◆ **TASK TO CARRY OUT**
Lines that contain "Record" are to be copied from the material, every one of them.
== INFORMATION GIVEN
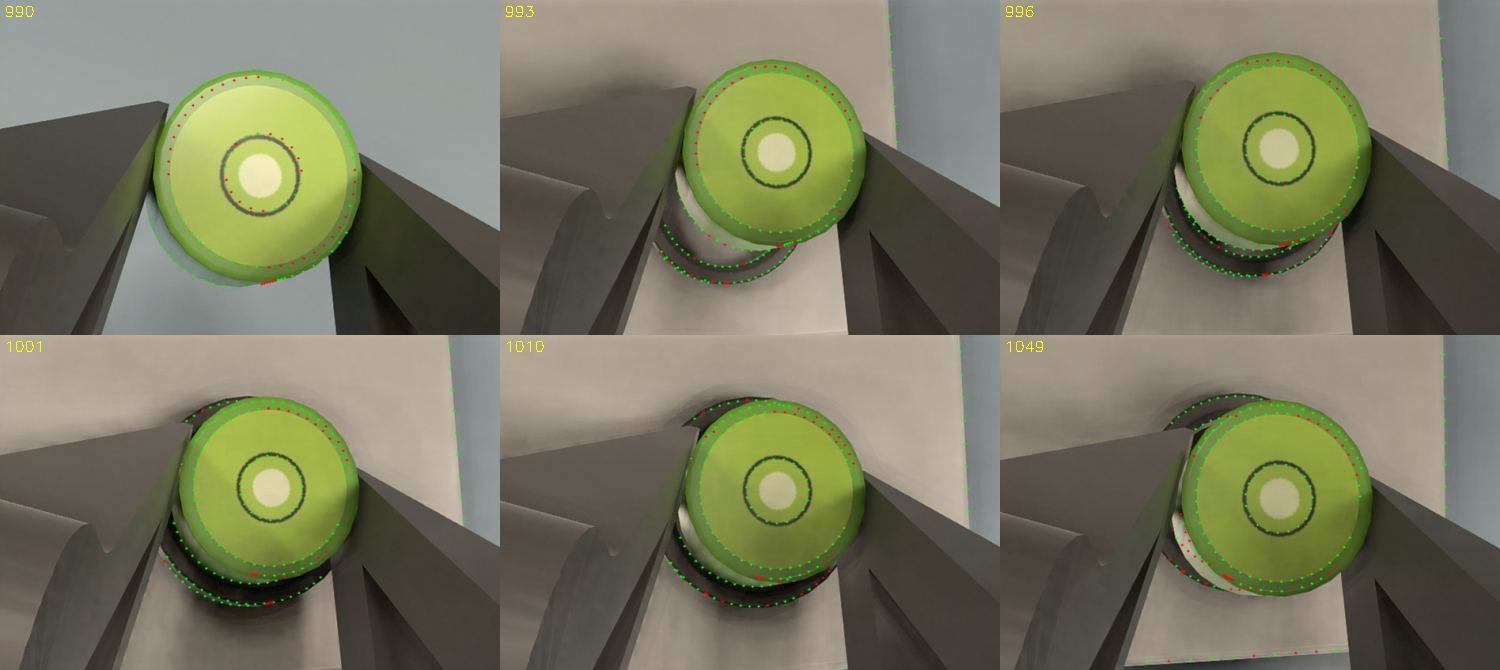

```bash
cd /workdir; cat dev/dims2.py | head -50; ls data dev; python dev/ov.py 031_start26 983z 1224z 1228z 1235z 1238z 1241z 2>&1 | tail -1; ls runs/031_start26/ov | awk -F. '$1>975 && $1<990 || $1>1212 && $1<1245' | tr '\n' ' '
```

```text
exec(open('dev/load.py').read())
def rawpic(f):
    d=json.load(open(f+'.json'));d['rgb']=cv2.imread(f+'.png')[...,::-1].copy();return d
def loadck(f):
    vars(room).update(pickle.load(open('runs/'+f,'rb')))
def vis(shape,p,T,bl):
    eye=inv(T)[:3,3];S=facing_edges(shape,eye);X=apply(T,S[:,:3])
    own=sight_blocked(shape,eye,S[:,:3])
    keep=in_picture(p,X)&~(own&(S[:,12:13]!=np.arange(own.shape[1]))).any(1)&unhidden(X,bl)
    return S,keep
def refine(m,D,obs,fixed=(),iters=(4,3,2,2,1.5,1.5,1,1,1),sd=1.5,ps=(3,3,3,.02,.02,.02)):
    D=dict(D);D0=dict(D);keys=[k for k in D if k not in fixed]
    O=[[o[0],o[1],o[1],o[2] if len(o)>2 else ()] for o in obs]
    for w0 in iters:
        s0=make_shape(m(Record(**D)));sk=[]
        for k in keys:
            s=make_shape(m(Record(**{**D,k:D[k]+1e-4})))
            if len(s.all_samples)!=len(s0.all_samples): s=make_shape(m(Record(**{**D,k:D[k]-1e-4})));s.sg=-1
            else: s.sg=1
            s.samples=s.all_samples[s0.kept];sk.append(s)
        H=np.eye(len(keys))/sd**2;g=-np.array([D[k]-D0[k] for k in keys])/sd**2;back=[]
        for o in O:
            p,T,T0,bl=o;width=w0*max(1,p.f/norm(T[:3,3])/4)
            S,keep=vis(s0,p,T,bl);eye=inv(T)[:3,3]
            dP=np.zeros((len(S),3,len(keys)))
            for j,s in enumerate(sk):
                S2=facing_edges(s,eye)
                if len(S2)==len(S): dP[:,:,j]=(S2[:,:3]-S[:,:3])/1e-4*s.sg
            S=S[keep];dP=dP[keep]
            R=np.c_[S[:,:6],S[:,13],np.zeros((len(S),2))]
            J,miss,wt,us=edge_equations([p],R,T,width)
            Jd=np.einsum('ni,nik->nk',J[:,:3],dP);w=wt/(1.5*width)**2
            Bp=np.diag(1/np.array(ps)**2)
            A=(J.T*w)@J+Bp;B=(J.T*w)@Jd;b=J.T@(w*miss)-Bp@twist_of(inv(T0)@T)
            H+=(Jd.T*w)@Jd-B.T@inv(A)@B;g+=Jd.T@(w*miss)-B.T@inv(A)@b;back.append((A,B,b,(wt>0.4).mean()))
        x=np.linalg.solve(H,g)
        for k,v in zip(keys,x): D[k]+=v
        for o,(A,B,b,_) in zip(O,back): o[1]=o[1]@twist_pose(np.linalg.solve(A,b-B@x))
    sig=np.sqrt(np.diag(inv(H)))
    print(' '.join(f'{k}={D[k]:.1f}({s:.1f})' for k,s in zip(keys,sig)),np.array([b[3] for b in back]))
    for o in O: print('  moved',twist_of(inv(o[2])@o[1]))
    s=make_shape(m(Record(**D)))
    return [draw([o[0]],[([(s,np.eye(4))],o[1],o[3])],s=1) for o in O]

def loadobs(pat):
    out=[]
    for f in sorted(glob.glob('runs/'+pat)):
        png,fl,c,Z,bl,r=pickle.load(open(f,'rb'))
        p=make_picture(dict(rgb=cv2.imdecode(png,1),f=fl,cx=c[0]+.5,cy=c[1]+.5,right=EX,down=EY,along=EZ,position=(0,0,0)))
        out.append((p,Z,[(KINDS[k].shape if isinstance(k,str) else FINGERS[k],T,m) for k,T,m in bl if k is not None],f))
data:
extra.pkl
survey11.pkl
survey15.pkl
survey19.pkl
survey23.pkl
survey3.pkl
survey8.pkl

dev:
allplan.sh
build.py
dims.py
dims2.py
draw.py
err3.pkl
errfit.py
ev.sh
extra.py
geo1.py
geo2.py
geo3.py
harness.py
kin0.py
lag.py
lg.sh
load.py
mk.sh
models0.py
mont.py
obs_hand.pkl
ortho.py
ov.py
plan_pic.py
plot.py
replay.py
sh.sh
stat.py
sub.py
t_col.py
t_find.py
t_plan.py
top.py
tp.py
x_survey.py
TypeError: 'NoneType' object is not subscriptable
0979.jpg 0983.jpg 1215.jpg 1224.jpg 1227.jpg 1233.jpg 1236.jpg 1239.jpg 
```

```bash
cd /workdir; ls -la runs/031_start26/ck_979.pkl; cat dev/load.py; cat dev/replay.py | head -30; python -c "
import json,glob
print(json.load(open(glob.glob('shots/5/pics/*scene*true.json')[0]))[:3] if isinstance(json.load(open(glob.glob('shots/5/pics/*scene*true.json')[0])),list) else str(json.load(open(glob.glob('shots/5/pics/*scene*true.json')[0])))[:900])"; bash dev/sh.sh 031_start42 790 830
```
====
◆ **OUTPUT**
        s0=make_shape(m(Record(**D)));sk=[]
            s=make_shape(m(Record(**{**D,k:D[k]+1e-4})))
            if len(s.all_samples)!=len(s0.all_samples): s=make_shape(m(Record(**{**D,k:D[k]-1e-4})));s.sg=-1
    s=make_shape(m(Record(**D)))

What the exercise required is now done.